O pacto da branquitude, como definido por Cida Bento, é justamente isso: um acordo não dito entre pessoas brancas para proteger uns aos outros, mesmo diante de atos racistas explícitos. Ele se manifesta na solidariedade seletiva, na relativização da dor negra e, muitas vezes, no desconforto em ver um semelhante sendo responsabilizado. Dani não silenciou — e talvez isso seja ainda mais preocupante. Ela falou e, mesmo assim, escolheu proteger a liberdade de um colega em detrimento da justiça para com aqueles que foram alvos de seu discurso racista.

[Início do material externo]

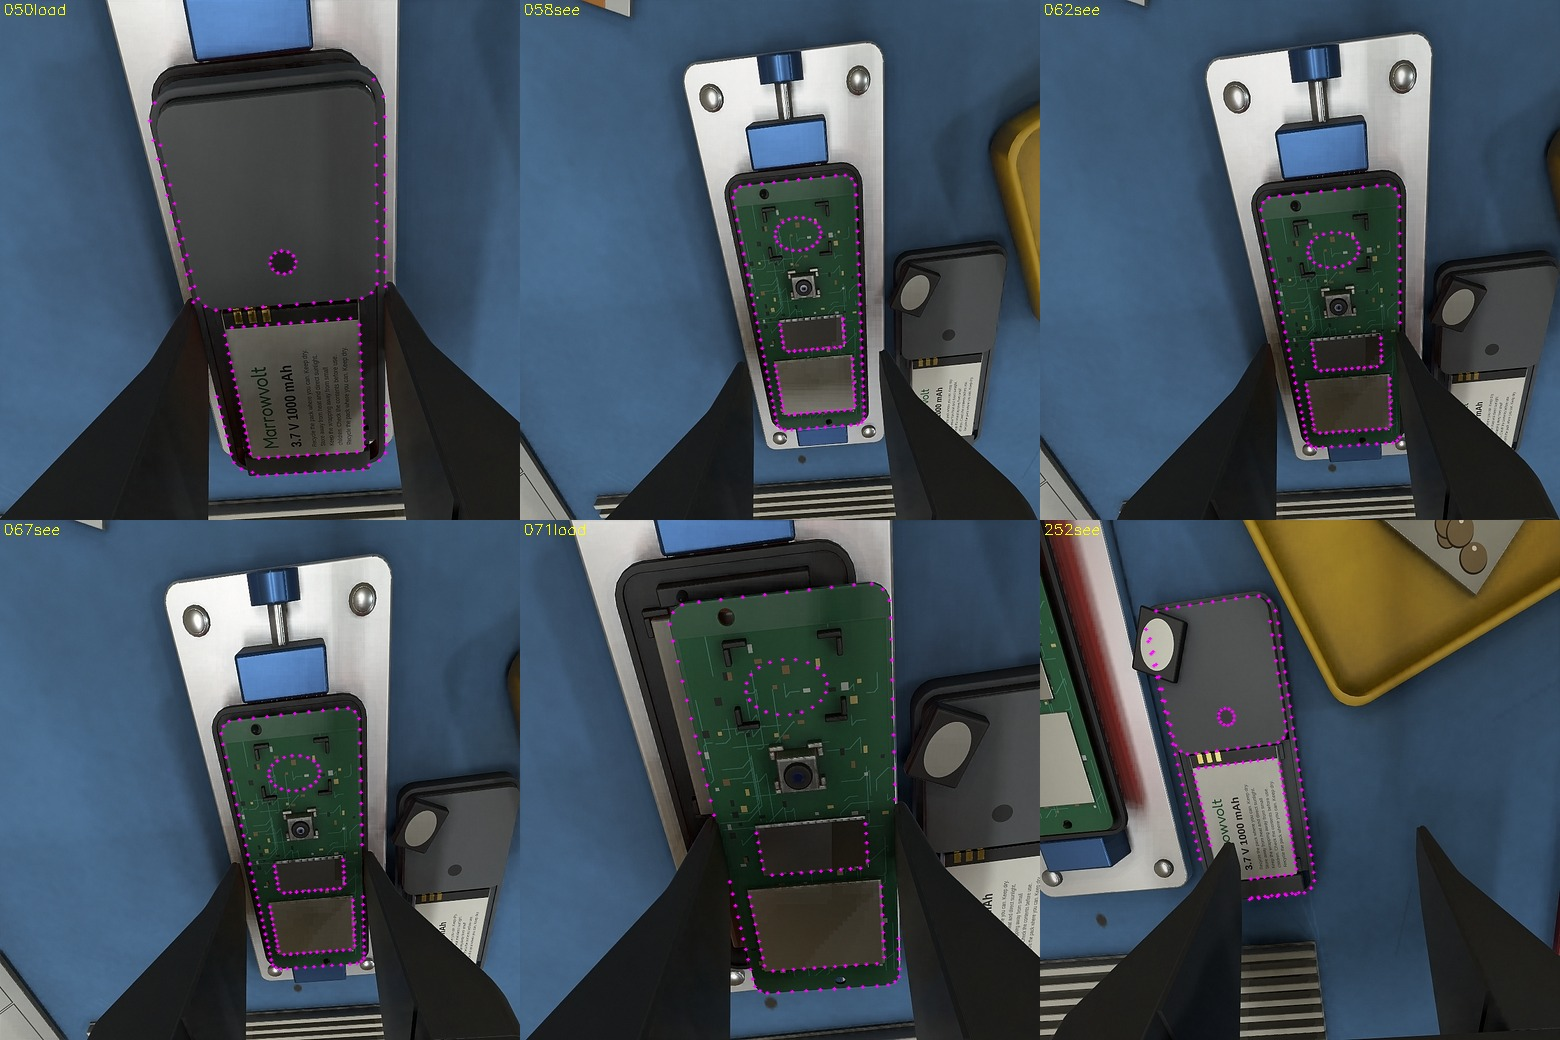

O que está em jogo não é apenas a liberdade de um humorista. É a liberdade das pessoas negras de existirem sem serem alvos constantes de piadas desumanizantes. É a liberdade de uma sociedade de dizer, com firmeza, que o racismo não será tolerado — nem nas ruas, nem nos palcos, nem nas telas. Responsabilizar legalmente quem comete racismo é um passo civilizatório. Minimizar isso sob o argumento da “liberdade artística” é um retrocesso.

A fala de Dani Calabresa se soma a uma longa tradição de condescendência branca, onde a crítica ao racismo é feita de forma genérica, mas a solidariedade concreta recai sobre o agressor. É o que chamamos de antirracismo performático: aquele que se pronuncia apenas até o ponto em que não compromete os laços de classe, de grupo ou de cor.

Dani perdeu a oportunidade de usar sua visibilidade para um rompimento real com o pacto da branquitude. Preferiu o meio-termo confortável. Mas o racismo não é um tema para concessões. Ele mata, fere, marginaliza — e rir disso não pode mais ser aceitável.

É tempo de escolher de que lado estamos: do lado da justiça ou do lado da conveniência.